Two days later, phase 6 of the elections were in progress and my college group had gone bananas. A friend had 18 back-to-back posts on how freedom in India was at threat in the name of Ram. Another friend let out a string of expletives—at the other friend.
On TV, RS had quoted an anonymous source that the National Democratic Alliance was in big trouble in the Hindi heartland. Meanwhile, I could not wait for exit polls over the weekend.
19 May, 20:30.08 hours. My watch was back on my wrist, fully charged. It was me who was going bananas now. But that was okay, since AG, RS, NR, etc. were all going crazy with exit polls on TV, teasing audiences for television rating points by going state by state to stretch it late into the night. The information and broadcasting ministry had to do something about this, surely.
19 May, 23:30.58 hours. It was clear that the BJP was coming back to power. On my school group, a friend had gone hysterical with joy. But RA, who runs an NGO in Goa, was stunned. On my college group, the BJP-phobe wondered if the exit polls were rigged. I played along, unclear what the possible benefits of fudging these numbers could be. I couldn’t figure it out. Perhaps a drink would help: The Yamazaki 18 in my cabinet had seemed rather forlorn since I went to hospital.
22 May, 23:58.06 hours. AG had shouted so loudly about electronic voting machines (EVMs) on TV that he was surely in need of new vocal cords. Meanwhile, on her show, NR seemed to be throwing dark hints around rigged EVMs. There was a perfectly logical explanation in the news of why that’s highly unlikely, but it couldn’t be taken seriously, I was told, since the website was pro-BJP.
I forwarded AG’s EVM rant on his channel to a few friends on WhatsApp groups. We sent laugh-out-loud emoticons to each other. It was late, I needed some sleep, was feeling fine, but could maybe stay home one more day. What if I felt unwell in the afternoon? It would be results day, after all.

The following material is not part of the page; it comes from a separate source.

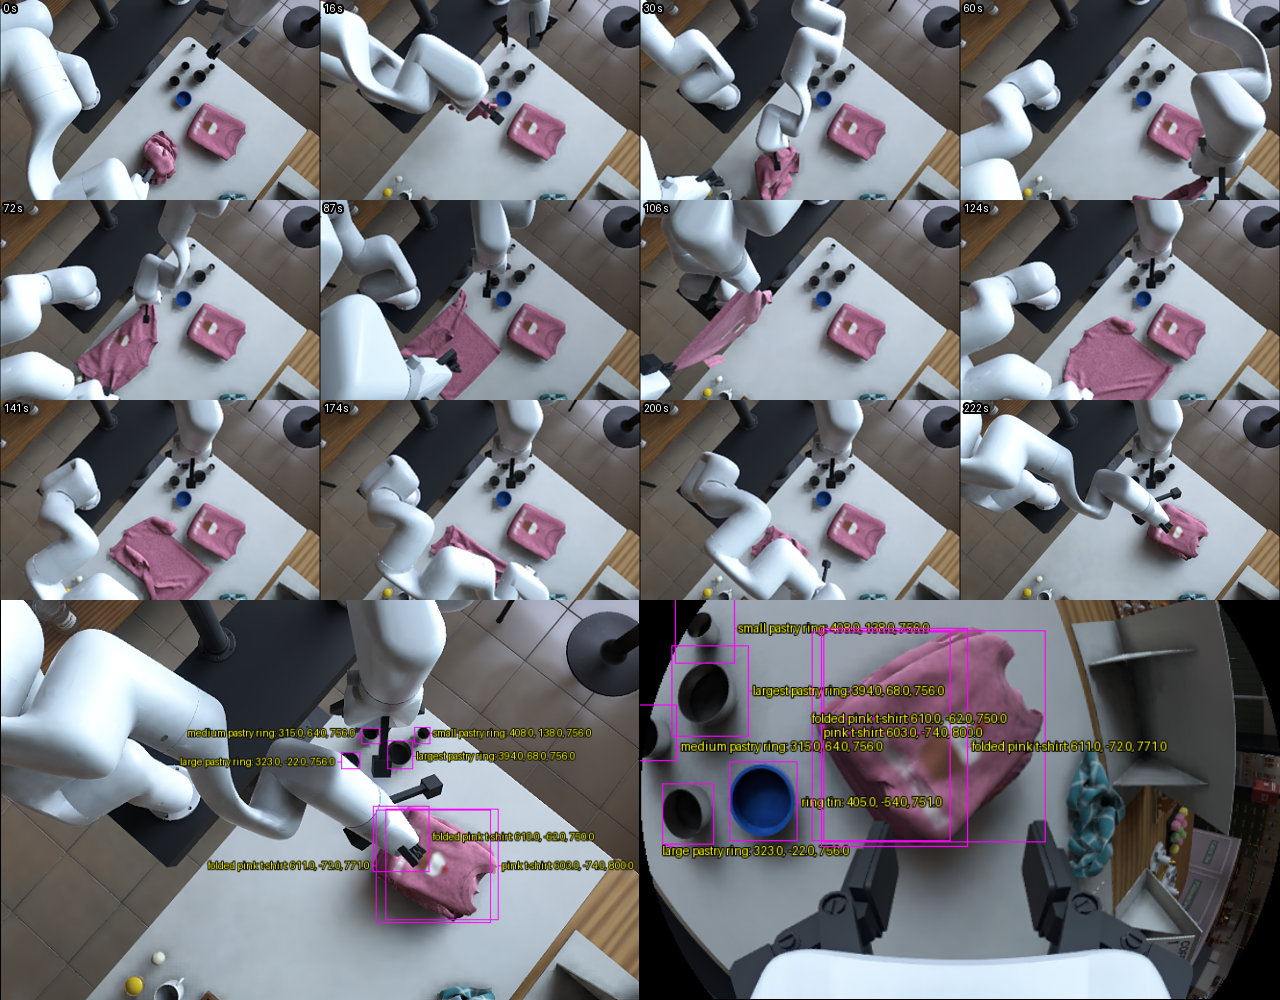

23 May, 16:34.02 hours. My wife left home for work with a smile after I showed her the AG EVM rant. Some friends on WhatsApp were very disappointed. The BJP had not reached 400 seats. I assured them there was still time. The BJP-phobe declared himself scared for the country, muttering about civil strife and worse. I reassured him that the counting was still going on. The Congress might still bounce back, I said, or the Prime Minister might leave everything to go meditate in a cave for life. That seemed to pacify him.
Now that it is firmly clear that the BJP is back, I thank Ram for my kidney stones. It’s been the most entertaining vacation ever. I am already feeling the lull now that the results are so loud and clear. And thank Ram, once again, the Cricket World Cup is starting soon.